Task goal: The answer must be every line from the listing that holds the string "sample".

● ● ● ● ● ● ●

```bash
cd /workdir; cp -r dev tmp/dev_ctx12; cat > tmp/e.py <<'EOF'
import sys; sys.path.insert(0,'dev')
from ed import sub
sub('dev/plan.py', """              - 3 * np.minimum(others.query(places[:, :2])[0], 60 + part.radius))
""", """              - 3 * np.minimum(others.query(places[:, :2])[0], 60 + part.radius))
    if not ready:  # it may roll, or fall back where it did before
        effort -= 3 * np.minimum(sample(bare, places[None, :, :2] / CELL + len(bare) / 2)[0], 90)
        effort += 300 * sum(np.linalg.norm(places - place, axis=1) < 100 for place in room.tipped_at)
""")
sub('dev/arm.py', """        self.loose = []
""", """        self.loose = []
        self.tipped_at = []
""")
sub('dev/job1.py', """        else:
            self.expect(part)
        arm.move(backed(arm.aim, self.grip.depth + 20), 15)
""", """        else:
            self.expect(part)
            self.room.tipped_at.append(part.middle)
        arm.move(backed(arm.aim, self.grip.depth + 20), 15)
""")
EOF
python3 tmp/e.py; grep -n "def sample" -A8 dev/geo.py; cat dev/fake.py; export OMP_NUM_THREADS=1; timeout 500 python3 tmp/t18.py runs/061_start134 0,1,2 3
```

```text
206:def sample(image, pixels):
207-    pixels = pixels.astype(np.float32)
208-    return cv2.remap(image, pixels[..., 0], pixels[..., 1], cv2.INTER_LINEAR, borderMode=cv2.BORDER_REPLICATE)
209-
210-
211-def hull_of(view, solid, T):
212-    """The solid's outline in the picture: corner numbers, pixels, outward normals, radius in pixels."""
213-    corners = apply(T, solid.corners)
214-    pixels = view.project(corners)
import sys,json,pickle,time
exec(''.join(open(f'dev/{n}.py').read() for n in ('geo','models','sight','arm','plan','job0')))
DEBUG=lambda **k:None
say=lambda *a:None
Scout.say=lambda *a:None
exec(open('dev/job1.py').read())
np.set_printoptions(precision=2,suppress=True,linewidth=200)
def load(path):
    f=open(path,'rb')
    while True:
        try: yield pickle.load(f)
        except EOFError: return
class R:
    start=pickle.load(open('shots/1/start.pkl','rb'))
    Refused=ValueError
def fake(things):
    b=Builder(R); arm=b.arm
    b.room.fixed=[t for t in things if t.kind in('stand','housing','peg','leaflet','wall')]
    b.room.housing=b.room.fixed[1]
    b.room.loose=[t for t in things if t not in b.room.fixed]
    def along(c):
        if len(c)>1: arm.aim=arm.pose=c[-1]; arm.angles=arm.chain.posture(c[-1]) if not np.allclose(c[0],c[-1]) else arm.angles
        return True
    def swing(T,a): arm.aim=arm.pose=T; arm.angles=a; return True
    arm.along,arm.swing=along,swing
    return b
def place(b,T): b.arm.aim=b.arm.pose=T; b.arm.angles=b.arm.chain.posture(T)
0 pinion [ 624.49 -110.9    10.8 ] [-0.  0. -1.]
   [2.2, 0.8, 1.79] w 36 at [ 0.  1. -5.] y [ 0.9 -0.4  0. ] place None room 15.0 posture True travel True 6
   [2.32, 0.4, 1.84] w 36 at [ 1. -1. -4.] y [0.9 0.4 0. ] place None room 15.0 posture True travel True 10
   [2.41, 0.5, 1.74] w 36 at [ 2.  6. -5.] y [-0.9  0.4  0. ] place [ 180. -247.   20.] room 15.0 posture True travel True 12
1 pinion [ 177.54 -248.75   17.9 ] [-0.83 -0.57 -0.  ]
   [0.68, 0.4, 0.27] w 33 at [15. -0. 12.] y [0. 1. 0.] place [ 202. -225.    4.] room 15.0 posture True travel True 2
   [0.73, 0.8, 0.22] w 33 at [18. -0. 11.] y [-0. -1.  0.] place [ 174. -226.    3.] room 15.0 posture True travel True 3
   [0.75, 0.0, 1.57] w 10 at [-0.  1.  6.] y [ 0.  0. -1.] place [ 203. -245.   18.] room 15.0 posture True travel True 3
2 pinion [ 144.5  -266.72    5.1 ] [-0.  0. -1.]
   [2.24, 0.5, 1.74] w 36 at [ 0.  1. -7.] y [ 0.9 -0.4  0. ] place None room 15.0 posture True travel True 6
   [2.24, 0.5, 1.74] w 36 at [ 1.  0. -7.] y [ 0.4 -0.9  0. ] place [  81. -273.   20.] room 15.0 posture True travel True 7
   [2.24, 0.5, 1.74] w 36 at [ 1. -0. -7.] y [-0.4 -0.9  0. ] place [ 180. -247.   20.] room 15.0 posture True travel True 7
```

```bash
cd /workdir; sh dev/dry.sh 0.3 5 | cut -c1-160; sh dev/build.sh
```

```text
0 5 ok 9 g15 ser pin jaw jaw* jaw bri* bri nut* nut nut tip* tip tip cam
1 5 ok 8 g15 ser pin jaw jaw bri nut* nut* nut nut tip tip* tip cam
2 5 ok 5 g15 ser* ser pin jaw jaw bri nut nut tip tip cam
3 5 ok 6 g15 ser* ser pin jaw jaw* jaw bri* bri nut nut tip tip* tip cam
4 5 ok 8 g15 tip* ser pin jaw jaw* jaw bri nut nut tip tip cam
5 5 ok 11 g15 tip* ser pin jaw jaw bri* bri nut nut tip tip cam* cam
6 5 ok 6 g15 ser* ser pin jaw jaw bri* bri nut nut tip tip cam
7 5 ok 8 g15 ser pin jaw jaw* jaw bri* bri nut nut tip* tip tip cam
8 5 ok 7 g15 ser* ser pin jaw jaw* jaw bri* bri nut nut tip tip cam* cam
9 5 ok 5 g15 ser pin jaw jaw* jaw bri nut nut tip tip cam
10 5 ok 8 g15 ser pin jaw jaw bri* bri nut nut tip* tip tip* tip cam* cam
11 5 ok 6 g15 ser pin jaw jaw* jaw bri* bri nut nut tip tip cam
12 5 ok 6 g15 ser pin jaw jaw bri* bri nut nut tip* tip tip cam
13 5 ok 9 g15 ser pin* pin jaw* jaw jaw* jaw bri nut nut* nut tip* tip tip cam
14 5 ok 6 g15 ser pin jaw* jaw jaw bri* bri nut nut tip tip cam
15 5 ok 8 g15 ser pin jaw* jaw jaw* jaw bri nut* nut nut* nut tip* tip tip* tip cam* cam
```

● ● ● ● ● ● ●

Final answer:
        effort -= 3 * np.minimum(sample(bare, places[None, :, :2] / CELL + len(bare) / 2)[0], 90)
python3 tmp/e.py; grep -n "def sample" -A8 dev/geo.py; cat dev/fake.py; export OMP_NUM_THREADS=1; timeout 500 python3 tmp/t18.py runs/061_start134 0,1,2 3
206:def sample(image, pixels):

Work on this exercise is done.